Monday, February 20, 2012

Leviathan & Liberty

Whatever one's ultimate opinion about any number of contemporary topics -- from the Affordable Care Act to the limits of executive power, from government regulation of health care to the promotion of individual and religious liberty -- The Washington Post columnist Charles Krauthammer made some keen observations about ten days ago with which everyone should wrestle.



In "The Gospel according to Obama," he builds to this summary of the the tension (he says "contradiction") in the president's expressed understanding of religion at the National Prayer Breakfast, on the one hand, and through newly announced administration rules concerning certain types of medical health coverage, on the other:

To flatter his faith-breakfast guests and justify his tax policies, Obama declares good works to be the essence of religiosity. Yet he turns around and, through Sebelius, tells the faithful who engage in good works that what they’re doing is not religion at all. You want to do religion? Get thee to a nunnery. You want shelter from the power of the state? Get out of your soup kitchen and back to your pews. Outside, Leviathan rules.

Frontispiece to Thomas Hobbes's Leviathan (1651)
Although perhaps I should say more about this in a separate post, to my mind, Krauthammer is on to something.  But the most important point of the whole flap over requiring provision of contraceptive, sterilizing, and abortifacient medicines and procedures is not strictly the Catholic Church's views on the subject.  It is not about Mr. Obama's perhaps conflicting views on what counts as religion per se and in public life.  The heart of the matter is about the apparent ease with which liberties that define on paper the American political sphere may now in practice be threatened by unlegislated executive fiat.  


Krauthammer, I believe, is a secular, agnostic Jew.  He does not have a dog in the Catholic contraception (or abortion) fight with the administration.  His interest is this particular incarnation of state power.


But many people of a contrary persuasion, perhaps best represented by the editorial board of The New York Times, disbelieve, it seems, that anyone like Krauthammer could have an objection to the president's mandate based on liberty.  It has to be about birth control politics pure and simple, as the Times editorial "The Freedom to Choose Birth Control" from February 10 argues:
The president's solution, however, demonstrates that those still angry about the mandate aren't really concerned about religious freedom; they simply don't like birth control and want to reduce access to it.


Some might be forgiven for wondering how the Times editors know all of the reasons in the minds of objectors.  As for the "demonstrable" evidence in support of this assertion, what about the fact that the editors of The Wall Street Journal saw it differently in their February 13 "Immaculate Contraception: An 'accommodation' that makes the birth-control mandate worse?"  (Log in may be required.)  And so goes the editorial and op-ed back and forth from arguably the nation's three leading newspapers.


The WSJ editors, like The Washington Post's Krauthammer, are not really focused on birth control.  The former explains their scruple with the president's so-called "accommodation" in economic terms that underscores the new reach of presidential, cabinet secretary, and regulatory agency power:
Yesterday's new adventure in damage control and bureaucratic improvisation makes the compliance problem much worse. There is simply no precedent for the government ordering private companies to offer a product for free, even if they recoup the costs indirectly.

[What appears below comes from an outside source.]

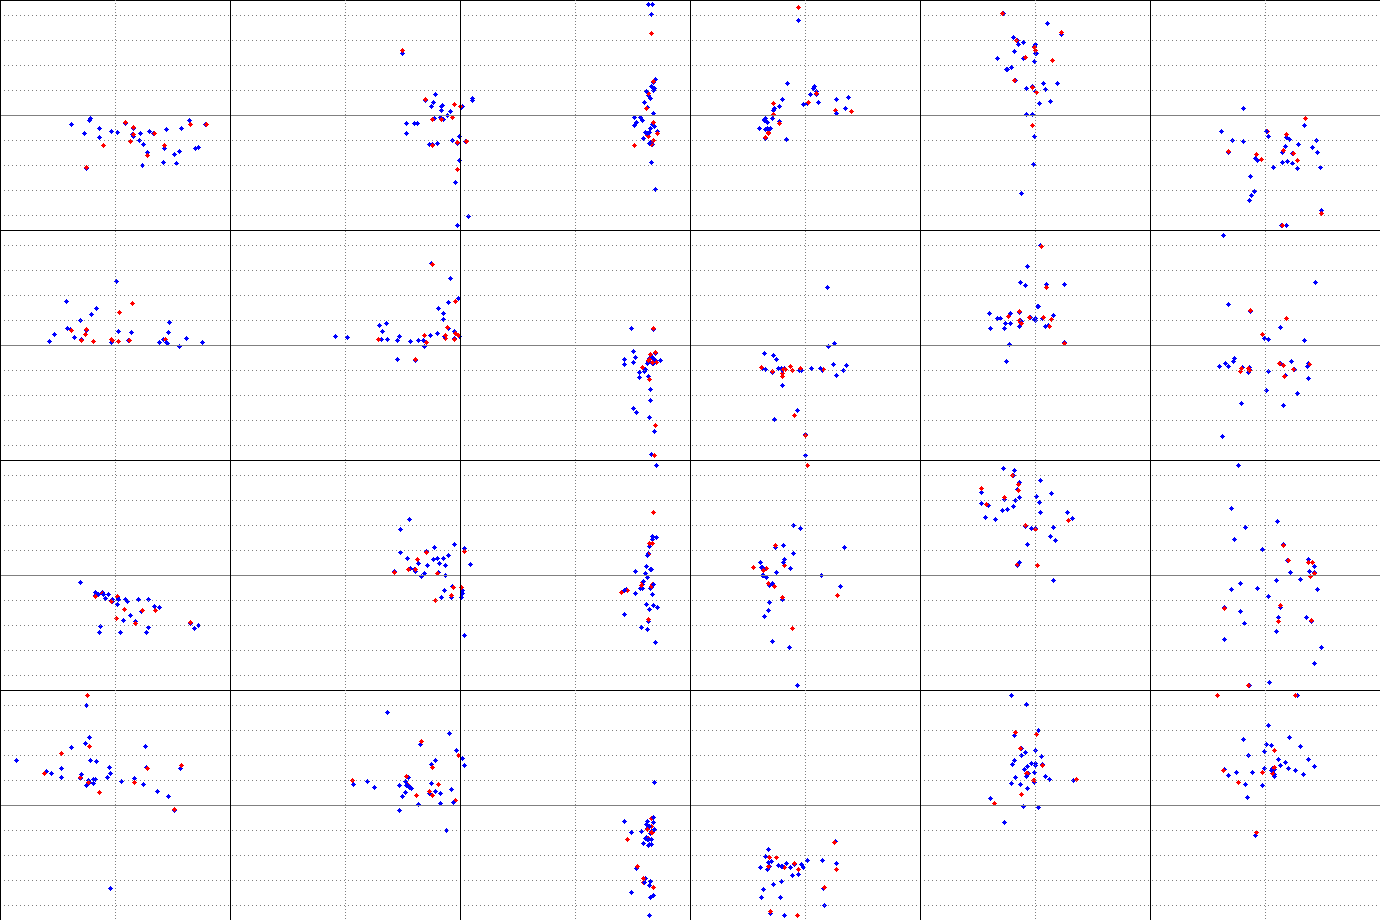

University of Chicago professor John Cochrane offered a slightly different economic objection in his op-ed "The Real Trouble With the Birth-Control Mandate:"

Every increase in coverage means an increase in premiums. If your employer is paying for your health insurance, he could be paying you more in salary instead. Or, he could be lowering prices and selling his product to you and all consumers more cheaply. Someone is paying. Not even HHS tries to claim that these "recommended preventive services" will lower overall costs.

Harvard's Greg Mankiw pointed out a semantic objection to the "accommodation" as a distinction without a difference.
A.  Administration's original position:  An employer is required to provide its employees health insurance that covers birth control.
B.  Administration's new position:  An employer is required to provide its employees health insurance.  The health insurance company is required to cover birth control.
The administration maintains that A is effectively not B.


Moreover, if, as widely reported,Vice President Biden (a pro-Roe, pro-contraception Catholic) opposed the president's birth control mandate primarily because of the likely political backlash but also because the policy imposed a moral view on religious objectors, is it really true that those who still oppose the mandate just simply don't like birth control and are out to reduce access to it?


Reasonable people may disagree about the merits of one position or another, but determining what is the practically virtuous viewpoint and course of action in a just society requires squarely assessing the deep issues at stake -- and why people hold the view they do.


The significance of Krauthammer's column and the editorial by the WSJ is this:  the spotlight they throw on the lingering, and perhaps increasing, tension between Leviathan and liberty.